Die Beherrschung der Aktiengesellschaft. Politische Ökonomie, Gesetze, Statuten und die wirtschaftlichen Effekte von Corporate Governance in Deutschland, ca. 1860-1940
Zusammenfassung der Projektergebnisse
Im Verlauf des Projekts haben wir einerseits die Entstehung von Aktienrechtsreformen im politischen Prozess und andererseits die Umsetzung von Rechtsnormen auf Unternehmensebene untersucht. Insbesondere wurde der Wandel der gesetzlichen Regeln der Unternehmenskontrolle als Ergebnis von Verhandlungen zwischen mit Vetomacht ausgestatteten Eliten interpretiert. Die Eliten handelten in einem gegeben politischen Rahmen (Kaiserreich, Weimarer Republik, "Drittes Reich"), waren durch Umwelteinflüsse (z.B. Gründerkrach, Hyperinflation, Weltwirtschaftskrise) beeinflusst und dem Wirken von Advokatenkoalitionen (z.B. Lobbyisten, Wissenschaftler) ausgesetzt. Empirisch konnte gezeigt werden, dass de jure und de facto Vetomacht auseinanderfielen, dass neben dem wirtschaftlichen Eigeninteresse auch rechtsmoralische Überzeugungen von Advokatenkoalitionen eine Rolle spielte und dass Reformen tendenziell die Aktionärsrechte ausweiteten.
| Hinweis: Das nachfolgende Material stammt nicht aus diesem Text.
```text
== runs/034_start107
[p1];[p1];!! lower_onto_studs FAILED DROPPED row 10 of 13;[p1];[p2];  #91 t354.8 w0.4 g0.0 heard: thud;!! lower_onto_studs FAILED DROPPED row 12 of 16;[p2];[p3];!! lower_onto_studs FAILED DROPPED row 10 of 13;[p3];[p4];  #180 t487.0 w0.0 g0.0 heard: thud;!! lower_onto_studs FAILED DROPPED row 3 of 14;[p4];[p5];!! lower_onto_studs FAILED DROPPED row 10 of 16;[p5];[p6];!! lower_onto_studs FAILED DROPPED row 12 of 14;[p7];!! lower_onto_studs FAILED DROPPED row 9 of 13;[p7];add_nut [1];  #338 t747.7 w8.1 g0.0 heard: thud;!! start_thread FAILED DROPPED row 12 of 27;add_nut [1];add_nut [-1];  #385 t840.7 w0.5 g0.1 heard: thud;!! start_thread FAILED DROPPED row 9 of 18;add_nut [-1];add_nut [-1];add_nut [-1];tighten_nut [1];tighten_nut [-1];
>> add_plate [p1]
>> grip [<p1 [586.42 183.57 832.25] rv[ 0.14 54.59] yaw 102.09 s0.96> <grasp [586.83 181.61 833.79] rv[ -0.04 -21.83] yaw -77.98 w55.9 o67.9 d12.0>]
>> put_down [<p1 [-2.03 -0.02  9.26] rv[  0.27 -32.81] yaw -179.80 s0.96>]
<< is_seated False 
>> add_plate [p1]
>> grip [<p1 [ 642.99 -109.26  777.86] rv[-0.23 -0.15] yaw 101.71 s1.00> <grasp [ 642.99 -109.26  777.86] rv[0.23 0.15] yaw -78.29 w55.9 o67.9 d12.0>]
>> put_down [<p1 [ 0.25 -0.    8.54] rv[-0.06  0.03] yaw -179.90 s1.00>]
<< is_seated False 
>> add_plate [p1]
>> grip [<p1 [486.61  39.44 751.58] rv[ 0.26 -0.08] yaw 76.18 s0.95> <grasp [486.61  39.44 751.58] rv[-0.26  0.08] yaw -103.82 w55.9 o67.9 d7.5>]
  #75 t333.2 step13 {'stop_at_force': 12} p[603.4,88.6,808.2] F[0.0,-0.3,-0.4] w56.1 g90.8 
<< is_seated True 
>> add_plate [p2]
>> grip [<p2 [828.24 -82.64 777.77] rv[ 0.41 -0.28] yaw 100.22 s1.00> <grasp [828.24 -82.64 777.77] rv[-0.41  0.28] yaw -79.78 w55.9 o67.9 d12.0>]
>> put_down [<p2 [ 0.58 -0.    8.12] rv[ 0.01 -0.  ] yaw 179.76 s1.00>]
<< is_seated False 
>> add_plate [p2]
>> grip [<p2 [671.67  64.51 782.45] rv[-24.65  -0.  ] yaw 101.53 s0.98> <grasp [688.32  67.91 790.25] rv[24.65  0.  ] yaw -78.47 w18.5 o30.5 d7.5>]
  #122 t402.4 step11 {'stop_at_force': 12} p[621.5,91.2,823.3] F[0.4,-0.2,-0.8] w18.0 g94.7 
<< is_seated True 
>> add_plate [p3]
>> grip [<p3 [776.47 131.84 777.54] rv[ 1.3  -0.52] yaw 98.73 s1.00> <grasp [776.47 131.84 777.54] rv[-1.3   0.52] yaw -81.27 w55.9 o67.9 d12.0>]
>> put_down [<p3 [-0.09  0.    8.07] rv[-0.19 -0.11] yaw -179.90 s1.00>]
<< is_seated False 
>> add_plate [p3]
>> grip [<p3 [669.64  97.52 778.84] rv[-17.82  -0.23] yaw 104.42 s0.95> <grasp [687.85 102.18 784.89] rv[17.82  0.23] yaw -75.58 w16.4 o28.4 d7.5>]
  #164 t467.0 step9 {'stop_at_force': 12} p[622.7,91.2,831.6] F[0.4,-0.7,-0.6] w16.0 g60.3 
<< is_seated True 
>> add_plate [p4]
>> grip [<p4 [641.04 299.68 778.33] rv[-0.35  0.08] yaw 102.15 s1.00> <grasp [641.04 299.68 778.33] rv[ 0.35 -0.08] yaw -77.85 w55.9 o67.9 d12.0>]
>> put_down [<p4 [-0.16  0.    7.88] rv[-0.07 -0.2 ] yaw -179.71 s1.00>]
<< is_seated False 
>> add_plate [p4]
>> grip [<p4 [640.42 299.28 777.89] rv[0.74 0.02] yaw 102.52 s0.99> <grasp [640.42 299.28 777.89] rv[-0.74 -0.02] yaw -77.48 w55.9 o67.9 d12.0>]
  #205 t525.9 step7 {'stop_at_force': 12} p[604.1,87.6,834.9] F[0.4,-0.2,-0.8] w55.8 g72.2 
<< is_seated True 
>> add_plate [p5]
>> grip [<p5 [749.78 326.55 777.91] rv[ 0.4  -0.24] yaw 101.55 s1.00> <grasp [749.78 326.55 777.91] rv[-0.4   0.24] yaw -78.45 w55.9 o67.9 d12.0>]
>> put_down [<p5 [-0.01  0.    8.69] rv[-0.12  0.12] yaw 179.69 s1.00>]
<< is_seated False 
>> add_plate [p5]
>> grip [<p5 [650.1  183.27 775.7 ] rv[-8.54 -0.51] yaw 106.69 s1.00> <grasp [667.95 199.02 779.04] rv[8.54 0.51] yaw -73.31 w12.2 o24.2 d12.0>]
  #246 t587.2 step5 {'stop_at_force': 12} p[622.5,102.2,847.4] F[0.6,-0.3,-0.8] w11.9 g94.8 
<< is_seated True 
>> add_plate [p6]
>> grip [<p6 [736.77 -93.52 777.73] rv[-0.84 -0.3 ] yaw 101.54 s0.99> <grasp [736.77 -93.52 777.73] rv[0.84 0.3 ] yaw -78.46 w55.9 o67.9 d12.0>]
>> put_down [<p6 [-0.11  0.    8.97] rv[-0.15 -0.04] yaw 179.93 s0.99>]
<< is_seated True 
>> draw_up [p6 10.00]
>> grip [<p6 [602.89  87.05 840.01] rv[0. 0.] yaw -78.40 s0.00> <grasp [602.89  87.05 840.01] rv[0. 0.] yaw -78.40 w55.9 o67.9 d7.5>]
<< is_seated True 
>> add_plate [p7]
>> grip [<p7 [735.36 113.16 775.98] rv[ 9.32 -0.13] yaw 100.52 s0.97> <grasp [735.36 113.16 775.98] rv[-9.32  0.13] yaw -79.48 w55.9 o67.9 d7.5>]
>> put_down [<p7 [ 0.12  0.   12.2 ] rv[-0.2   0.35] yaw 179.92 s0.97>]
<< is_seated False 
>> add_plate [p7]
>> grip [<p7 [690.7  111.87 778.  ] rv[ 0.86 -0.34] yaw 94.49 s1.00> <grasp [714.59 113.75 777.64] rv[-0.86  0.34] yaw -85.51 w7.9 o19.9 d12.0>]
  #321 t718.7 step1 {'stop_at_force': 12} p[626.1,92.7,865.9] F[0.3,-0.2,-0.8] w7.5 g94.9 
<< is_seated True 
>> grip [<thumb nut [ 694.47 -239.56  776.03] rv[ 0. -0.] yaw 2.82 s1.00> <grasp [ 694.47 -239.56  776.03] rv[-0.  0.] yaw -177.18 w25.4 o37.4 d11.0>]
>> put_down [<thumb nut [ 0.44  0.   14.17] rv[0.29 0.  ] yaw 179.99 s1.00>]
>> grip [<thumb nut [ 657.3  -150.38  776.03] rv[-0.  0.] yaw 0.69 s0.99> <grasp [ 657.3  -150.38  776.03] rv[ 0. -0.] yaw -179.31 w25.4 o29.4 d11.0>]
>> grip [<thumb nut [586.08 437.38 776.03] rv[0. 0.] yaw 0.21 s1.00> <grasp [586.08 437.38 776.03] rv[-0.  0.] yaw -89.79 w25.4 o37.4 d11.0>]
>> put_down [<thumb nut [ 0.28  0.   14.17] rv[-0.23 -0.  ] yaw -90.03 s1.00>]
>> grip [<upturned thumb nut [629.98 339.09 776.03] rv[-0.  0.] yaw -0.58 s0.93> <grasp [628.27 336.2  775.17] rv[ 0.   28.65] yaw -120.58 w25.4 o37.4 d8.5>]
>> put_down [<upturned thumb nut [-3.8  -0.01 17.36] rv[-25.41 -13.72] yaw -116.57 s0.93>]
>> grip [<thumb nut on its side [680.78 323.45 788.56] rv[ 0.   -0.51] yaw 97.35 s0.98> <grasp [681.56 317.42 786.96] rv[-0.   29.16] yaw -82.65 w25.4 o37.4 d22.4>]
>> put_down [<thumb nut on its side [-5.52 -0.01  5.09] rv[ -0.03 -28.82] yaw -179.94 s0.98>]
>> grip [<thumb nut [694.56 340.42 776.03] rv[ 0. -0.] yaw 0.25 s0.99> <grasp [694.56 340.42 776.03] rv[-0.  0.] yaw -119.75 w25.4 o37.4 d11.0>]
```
Zudem konnten wir die These, dass im Kaiserreich moderne, demokratische Kräfte wirkten, belegen und wir konnte zeigen, dass sich die politische Macht und die Aktionen der Advokatenkoalitionen zunehmend Richtung Reichstag und Reichsverwaltung verschoben. Demgegenüber verloren Bundesstaaten und Bundesrat an Einfluss, d.h. das föderale Element wurde zurückgedrängt. Auf der Mikroebene wurde für vier Unternehmen (Deutsche Bank, Berliner Handelsgesellschaft, Siemens, AEG) geprüft, wann und inwieweit gesetzliche Vorgaben in den Unternehmensstatuten umgesetzt worden sind und ob Gestaltungsspielräume genutzt worden sind. Des Weiteren haben wir nicht nur die leitenden Akteure (Vorstand, Aufsichtsrat), sondern auch die aktiven Aktionäre identifiziert und untersucht, welche Konflikte bei hochrelevanten unternehmerischen Entscheidungen aufgetreten sind. Dabei nahmen wir Kapitalerhöhungen in den Blick. Wir haben untersucht, ob Aktionärsrechte beachtet worden sind und, ob Aktionäre Einwände gegen Vorschläge der Unternehmensleitung erhoben haben. Es lässt sich feststellen, dass Aktionärsrechte beeinträchtigt worden sind, beispielsweise durch Ausschluss von Bezugsrechten oder ungünstigen Bezugskursen, dies aber in nahezu allen Fällen von den aktiven Aktionären akzeptiert worden ist. Insgesamt zeigt sich somit, dass die Corporate Governance Beziehungen harmonisch waren.